11/09/2017 15:24 BST | Updated 11/09/2017 16:04 BST

Mum Of Son With Autism Explains Why She Can't Tell You Whether Her Son Is Enjoying School

'I really have no idea. I wish I knew.'

A mum of a boy with autism has shared why she can’t answer well-meaning questions about whether he enjoyed his first day of pre-school.

Mum Adrian Wood, who blogs at Tales of an Educated Debutante, explained that her son Amos finds it hard to articulate his feelings about his day.

Sharing a post on Facebook titled: ‘The questions I can’t answer’, Wood wrote on 6 September: ”‘How did he like school?’, ‘How was his first day of school?’, ‘How does he like school?’

“‘I don’t know’, I’ve begun to say. I’m supposed to say: ‘Great!’, but I can’t. I hope so, but I really have no idea. I wish I knew.” 

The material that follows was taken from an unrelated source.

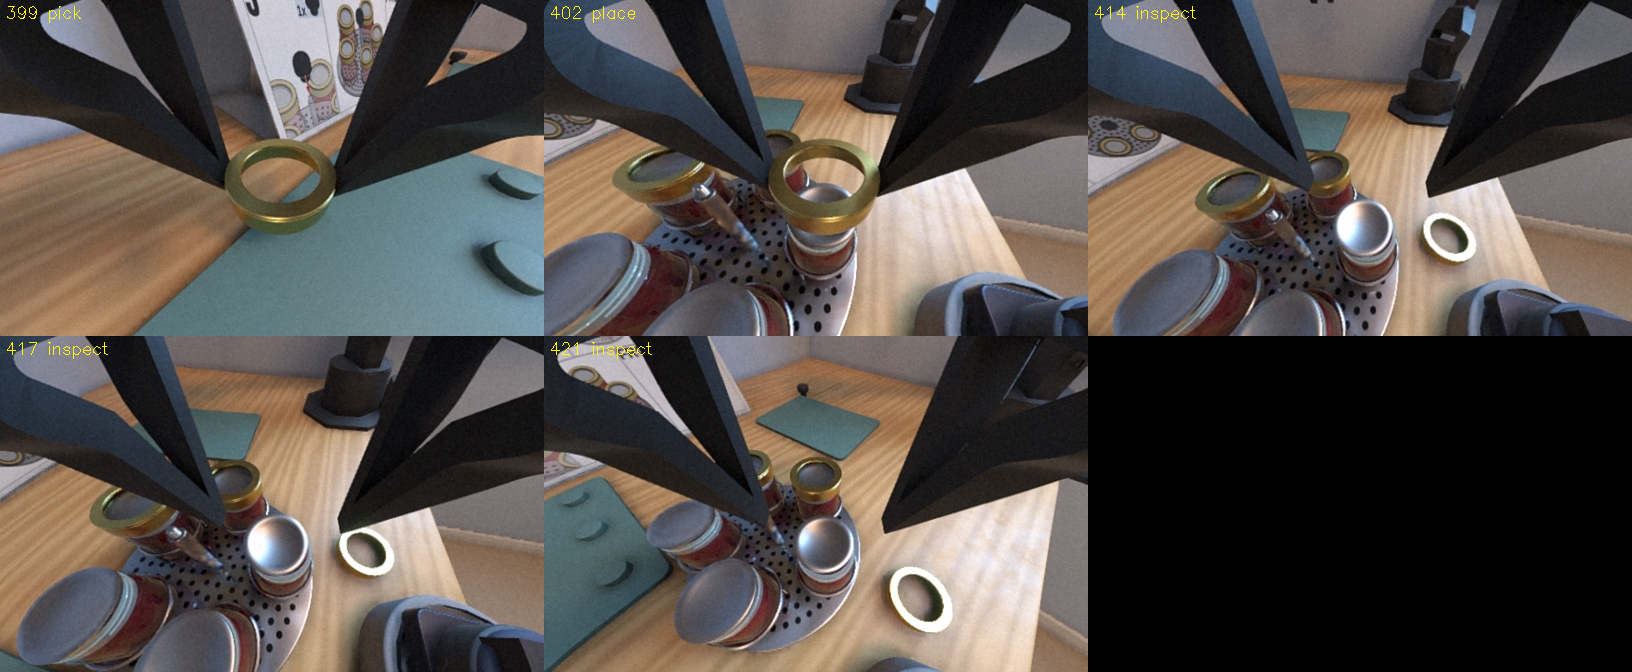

Wood wrote: “It’s awfully hard, never knowing and wondering when your little person can’t articulate their day or feelings.

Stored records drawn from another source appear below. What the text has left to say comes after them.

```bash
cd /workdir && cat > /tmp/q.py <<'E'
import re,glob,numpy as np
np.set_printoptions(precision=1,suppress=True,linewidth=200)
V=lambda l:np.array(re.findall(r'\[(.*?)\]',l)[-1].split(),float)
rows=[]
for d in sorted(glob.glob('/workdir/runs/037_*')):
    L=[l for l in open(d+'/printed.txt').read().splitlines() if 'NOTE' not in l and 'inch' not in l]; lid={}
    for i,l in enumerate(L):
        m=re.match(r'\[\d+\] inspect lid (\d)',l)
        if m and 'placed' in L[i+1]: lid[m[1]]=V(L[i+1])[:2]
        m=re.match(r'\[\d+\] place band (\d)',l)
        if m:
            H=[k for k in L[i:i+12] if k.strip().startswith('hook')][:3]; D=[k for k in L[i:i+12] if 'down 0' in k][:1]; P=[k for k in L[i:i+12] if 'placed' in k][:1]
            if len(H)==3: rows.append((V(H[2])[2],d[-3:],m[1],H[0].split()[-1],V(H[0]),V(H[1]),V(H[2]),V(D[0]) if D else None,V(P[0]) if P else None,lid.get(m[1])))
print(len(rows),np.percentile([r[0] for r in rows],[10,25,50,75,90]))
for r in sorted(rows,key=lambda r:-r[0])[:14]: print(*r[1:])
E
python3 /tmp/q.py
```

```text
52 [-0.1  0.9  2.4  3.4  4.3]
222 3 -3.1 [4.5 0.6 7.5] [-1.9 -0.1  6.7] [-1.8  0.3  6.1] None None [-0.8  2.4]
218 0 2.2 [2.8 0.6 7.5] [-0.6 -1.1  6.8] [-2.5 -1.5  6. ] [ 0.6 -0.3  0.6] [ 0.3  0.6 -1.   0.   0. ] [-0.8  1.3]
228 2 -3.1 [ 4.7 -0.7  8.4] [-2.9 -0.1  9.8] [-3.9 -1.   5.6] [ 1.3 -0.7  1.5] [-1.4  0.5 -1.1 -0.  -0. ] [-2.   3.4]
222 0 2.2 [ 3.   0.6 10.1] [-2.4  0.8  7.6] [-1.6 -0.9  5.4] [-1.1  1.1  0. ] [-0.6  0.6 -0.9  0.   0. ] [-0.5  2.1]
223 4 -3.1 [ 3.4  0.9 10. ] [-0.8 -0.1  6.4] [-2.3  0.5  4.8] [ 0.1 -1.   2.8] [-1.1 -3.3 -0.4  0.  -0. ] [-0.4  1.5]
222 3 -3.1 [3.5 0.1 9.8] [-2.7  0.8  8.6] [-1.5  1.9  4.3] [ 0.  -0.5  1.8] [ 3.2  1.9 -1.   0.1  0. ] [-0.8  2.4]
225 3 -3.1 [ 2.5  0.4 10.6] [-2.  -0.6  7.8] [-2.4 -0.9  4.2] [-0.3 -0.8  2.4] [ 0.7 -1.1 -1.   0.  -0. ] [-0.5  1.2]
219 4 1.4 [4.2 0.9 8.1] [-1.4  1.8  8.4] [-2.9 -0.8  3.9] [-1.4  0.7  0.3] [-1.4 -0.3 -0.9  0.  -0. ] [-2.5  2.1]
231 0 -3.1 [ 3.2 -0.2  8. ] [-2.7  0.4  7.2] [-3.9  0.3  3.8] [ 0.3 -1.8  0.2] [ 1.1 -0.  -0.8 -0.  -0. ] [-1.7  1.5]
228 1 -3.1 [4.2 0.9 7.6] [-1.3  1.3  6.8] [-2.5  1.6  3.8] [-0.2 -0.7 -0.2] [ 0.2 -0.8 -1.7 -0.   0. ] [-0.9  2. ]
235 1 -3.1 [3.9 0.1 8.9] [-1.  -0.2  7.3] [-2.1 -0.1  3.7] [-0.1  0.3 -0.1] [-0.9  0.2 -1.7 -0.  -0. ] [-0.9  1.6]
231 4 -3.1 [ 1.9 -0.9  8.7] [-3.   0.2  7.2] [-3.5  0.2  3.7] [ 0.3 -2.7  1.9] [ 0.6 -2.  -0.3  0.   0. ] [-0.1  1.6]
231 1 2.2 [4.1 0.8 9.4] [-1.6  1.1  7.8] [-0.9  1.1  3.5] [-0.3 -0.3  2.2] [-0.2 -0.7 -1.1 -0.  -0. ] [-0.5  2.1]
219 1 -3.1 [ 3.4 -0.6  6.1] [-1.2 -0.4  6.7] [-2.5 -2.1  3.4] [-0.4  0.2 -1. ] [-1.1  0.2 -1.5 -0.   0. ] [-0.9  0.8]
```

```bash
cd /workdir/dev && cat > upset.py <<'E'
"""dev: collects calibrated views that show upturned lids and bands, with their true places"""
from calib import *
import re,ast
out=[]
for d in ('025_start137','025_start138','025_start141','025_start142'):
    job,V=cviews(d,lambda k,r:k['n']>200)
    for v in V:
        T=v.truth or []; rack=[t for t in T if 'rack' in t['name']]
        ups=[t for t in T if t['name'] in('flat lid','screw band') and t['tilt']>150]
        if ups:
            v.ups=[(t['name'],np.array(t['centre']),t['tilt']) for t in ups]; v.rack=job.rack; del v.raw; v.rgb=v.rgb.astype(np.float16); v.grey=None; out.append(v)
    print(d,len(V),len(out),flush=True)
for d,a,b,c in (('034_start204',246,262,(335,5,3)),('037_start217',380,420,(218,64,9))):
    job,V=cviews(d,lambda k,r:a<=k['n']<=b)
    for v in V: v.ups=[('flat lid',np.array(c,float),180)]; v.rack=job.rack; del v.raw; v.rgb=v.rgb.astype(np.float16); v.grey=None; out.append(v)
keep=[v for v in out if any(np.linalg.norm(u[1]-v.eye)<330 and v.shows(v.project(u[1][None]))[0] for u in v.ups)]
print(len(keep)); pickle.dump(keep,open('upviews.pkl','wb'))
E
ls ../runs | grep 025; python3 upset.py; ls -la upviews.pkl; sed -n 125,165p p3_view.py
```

“I remember when my first three three-year-olds went to preschool. They were excited to go, some more nervous than the others, and when I picked them up, we walked home for lunch and they jabbered about the day.

“What they did, people in their class, the teachers, playing in the gym, even the letters in their names, I heard about every single detail.

“With my son who has extra special needs? Amos? Crickets. I never got a worrisome phone call and I wondered what he had for lunch or if he fell asleep. Did he question why his siblings weren’t on the bus today?

“I saw his face light up when he saw me from outside the window at his bus stop.

“He lit up and wriggled in excitement and when I made my way up the bus stairs, he cackled in delight and leapt into my arms.

“A kind kindergartener handed me his backpack and then he got down and climbed down the big old bus stairs. All by his own self.

“‘Bye bye, yellow school bus’, he said. I think that means he liked it.”

Commenting on the Facebook post, a National Autistic Society spokesperson, told HuffPost UK: “A child’s first day at school can be an anxious time for any parent. Our charity understands how those concerns can be exacerbated for parents of children on the autism spectrum, particularly if their child can’t easily tell them about their needs or feelings.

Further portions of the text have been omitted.